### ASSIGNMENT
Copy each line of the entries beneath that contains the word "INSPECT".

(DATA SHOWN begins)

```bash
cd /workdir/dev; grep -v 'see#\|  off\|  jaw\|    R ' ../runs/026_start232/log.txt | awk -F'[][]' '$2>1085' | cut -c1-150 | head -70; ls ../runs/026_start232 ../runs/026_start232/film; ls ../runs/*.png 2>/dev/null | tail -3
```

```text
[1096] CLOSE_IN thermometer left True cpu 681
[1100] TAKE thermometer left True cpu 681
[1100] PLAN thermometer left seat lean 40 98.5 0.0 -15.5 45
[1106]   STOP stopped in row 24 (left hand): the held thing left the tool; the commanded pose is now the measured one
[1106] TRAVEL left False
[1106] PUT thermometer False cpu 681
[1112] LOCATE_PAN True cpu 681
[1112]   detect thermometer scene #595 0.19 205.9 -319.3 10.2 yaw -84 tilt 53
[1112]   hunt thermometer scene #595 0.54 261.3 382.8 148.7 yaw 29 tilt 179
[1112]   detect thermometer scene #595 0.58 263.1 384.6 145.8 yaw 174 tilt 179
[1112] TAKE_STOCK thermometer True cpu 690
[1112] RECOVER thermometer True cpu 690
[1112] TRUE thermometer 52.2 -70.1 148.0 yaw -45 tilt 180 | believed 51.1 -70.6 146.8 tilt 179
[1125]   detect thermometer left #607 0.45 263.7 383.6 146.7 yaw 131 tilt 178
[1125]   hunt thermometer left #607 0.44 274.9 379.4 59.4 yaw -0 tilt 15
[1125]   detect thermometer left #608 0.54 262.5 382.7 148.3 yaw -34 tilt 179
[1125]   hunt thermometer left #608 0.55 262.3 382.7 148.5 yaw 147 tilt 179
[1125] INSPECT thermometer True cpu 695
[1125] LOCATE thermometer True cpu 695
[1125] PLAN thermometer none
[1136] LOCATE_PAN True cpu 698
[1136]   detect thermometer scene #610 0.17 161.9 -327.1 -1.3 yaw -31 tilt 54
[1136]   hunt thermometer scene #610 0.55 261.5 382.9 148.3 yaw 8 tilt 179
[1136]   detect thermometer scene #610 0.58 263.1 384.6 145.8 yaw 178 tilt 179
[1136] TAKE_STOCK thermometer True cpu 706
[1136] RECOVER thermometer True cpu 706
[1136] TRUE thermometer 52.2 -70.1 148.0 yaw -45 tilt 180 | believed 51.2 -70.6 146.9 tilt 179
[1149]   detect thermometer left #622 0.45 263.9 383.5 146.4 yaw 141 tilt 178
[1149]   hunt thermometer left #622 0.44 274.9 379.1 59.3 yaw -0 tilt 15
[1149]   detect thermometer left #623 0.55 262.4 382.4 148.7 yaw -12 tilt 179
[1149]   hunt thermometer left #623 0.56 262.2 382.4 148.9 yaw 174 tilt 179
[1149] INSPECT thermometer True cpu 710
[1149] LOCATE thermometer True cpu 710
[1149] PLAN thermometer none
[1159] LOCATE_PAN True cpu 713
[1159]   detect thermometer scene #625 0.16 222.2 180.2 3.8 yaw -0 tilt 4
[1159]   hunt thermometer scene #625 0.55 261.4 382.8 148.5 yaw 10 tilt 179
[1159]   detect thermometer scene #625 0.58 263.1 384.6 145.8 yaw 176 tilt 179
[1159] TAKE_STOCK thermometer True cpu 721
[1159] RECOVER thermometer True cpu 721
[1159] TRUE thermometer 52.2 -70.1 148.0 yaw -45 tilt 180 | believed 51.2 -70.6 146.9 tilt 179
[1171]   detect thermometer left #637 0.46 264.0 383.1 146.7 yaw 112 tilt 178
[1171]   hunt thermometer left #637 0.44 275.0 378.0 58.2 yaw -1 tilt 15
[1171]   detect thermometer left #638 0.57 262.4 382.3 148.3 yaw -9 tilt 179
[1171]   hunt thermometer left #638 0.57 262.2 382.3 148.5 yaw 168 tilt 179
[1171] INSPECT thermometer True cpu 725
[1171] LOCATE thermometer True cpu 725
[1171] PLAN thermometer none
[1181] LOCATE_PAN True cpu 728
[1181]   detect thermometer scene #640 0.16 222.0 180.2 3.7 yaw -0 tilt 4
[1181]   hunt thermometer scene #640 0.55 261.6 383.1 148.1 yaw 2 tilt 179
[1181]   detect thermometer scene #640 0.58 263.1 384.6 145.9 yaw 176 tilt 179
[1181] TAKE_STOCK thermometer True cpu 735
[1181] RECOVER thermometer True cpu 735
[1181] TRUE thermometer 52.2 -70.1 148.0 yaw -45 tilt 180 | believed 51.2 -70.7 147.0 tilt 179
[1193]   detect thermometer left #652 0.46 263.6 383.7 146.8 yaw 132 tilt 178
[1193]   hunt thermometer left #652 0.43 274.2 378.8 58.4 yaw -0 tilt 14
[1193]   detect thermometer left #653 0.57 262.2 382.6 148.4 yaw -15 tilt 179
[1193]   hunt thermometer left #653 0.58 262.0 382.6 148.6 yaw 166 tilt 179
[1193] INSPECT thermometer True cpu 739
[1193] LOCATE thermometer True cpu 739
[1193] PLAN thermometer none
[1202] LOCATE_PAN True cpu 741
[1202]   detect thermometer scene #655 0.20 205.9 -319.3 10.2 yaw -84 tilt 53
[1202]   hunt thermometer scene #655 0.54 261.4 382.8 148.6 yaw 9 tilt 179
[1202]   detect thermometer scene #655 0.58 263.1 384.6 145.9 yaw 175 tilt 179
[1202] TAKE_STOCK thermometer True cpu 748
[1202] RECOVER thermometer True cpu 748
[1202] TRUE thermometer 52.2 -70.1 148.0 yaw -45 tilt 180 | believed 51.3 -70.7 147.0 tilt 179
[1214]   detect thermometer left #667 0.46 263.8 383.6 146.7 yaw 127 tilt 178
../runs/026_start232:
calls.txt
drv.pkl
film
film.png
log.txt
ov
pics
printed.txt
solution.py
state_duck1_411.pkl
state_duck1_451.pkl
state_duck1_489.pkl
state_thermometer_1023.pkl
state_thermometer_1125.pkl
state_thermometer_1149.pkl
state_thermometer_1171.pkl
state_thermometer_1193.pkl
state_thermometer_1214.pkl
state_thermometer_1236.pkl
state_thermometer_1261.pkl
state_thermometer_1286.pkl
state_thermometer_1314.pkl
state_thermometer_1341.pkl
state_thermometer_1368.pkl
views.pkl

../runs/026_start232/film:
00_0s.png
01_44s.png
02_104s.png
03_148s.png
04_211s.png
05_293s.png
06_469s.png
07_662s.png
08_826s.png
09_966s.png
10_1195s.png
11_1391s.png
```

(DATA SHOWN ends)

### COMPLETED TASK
[1125] INSPECT thermometer True cpu 695
[1149] INSPECT thermometer True cpu 710
[1171] INSPECT thermometer True cpu 725
[1193] INSPECT thermometer True cpu 739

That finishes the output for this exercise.